Revista Ciclismo

La pájara y su relación con la alimentación

Por Rafael @merkabici

La pájara puede aparecer en cualquier momento y lugar. En ocasiones aparece de manera lenta otras de forma progresiva pero casi siempre implacable.

Síntomas como la visión borrosa, hambre, piernas temblorosas, son solo algunas de sus señales indiscutibles.

¿Por qué ocurre la pájara?

Generalmente la pájara se suele dar por una bajada en la reserva de carbohidratos (CHO) a modo de fuente energética, algo que se suma a un descenso de la concentración de azúcar en la sangre.

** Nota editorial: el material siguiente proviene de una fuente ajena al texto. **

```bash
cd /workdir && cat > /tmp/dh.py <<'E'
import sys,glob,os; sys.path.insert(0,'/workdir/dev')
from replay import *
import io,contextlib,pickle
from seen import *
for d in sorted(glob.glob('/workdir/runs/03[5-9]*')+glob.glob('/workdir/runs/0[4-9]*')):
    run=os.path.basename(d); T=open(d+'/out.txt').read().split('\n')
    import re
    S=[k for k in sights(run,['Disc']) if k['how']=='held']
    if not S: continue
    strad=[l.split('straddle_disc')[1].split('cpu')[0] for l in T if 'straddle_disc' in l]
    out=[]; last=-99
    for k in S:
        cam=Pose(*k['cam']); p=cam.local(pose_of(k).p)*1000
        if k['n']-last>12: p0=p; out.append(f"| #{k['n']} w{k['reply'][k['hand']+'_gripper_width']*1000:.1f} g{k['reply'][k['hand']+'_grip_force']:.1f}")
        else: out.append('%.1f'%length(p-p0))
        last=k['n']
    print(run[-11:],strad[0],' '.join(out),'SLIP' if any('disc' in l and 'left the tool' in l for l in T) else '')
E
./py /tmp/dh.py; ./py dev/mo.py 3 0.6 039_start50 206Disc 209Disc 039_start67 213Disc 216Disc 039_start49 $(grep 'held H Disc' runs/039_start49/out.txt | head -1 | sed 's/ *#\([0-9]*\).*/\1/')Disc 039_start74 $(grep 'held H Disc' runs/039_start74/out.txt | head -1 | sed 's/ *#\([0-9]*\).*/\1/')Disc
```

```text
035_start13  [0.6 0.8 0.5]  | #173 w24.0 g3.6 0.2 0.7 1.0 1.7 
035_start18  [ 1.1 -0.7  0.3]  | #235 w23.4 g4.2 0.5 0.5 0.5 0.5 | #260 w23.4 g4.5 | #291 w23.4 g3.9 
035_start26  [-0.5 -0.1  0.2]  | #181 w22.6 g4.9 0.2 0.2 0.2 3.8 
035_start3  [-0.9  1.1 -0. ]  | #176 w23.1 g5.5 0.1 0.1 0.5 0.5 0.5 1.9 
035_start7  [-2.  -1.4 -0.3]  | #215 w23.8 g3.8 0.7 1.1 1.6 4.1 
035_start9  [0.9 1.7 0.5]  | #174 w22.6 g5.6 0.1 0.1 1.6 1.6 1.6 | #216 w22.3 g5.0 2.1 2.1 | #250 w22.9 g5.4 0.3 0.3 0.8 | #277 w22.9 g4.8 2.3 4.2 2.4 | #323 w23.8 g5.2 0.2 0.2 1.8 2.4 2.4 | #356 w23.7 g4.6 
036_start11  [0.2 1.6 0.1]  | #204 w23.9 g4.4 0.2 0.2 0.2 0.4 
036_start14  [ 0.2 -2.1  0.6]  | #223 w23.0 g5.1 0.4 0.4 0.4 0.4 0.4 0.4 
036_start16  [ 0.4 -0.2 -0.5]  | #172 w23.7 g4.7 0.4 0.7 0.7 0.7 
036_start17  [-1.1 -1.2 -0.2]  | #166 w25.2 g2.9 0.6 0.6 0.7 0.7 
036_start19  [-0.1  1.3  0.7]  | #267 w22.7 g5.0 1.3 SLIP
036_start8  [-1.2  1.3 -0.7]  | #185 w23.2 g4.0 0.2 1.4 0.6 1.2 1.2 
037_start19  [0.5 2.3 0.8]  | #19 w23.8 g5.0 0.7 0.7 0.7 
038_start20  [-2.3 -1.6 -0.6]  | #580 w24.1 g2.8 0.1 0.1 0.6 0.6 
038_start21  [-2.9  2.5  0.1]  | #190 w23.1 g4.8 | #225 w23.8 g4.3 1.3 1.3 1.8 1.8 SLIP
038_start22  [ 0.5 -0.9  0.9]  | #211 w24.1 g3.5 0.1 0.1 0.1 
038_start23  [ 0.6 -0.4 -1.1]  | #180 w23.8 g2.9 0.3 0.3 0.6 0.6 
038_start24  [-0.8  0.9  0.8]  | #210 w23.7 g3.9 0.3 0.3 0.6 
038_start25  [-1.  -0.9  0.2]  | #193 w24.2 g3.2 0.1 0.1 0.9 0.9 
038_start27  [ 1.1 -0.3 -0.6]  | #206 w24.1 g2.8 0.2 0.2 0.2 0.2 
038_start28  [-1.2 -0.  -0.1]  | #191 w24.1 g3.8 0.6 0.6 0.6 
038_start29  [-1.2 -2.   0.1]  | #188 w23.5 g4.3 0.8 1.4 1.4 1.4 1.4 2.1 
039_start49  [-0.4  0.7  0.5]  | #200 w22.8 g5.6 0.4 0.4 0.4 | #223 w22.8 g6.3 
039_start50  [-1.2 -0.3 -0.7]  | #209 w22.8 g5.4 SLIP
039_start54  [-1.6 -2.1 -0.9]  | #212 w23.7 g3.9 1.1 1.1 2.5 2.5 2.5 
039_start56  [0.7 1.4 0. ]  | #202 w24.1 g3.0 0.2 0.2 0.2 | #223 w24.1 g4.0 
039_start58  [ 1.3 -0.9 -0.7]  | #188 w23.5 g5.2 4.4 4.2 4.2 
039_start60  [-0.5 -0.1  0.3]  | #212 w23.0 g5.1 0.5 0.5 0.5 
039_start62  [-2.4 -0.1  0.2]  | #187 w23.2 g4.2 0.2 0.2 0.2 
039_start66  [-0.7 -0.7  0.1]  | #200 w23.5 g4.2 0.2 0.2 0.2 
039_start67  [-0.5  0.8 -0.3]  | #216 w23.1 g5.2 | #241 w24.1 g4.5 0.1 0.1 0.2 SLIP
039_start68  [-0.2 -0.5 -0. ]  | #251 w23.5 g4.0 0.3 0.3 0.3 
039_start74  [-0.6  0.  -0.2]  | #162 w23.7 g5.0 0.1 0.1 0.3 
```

Cuando ocurre una pájara el flujo de sangre se ralentiza, de tal modo que a los músculos y a las distintas partes del cuerpo les llega bastante menos energía y oxígeno de la que necesitan.

La pájara es una respuesta a la falta de energía que se produce en el organismo como consecuencia de una mala alimentación o por un cansancio excesivo.

De este modo se produce una ralentización de la circulación y los músculos comenzarán a producir mayor cantidad de ácido láctico derivada de la falta de energía, lo que hará que seguir con la actividad sea algo realmente complicado.

Cuando la pájara ocurre invade al afectado una importante sensación de malestar general que suele llevarnos a detener nuestra actividad de golpe y ser incapaces de seguir.

Esto, como ya apuntábamos, se da porque las reservas de glucógeno del organismo se han agotado por completo y sin energía rápida es imposible seguir.

Efectos secundarios de la pájara

Una de las consecuencias de la pájara es ver que se nubla la visión o incluso que vemos alucinaciones.

Esto es así porque el aporte de glucosa, es decir, el alimento del cerebro, es tan bajo que este órgano deja de funcionar bien y, entre otras cosas, se pierde la motivación para seguir con la ruta.

Además, el cerebro deja de mandar los impulsos a las diferentes partes del cuerpo y no se puede seguir adelante.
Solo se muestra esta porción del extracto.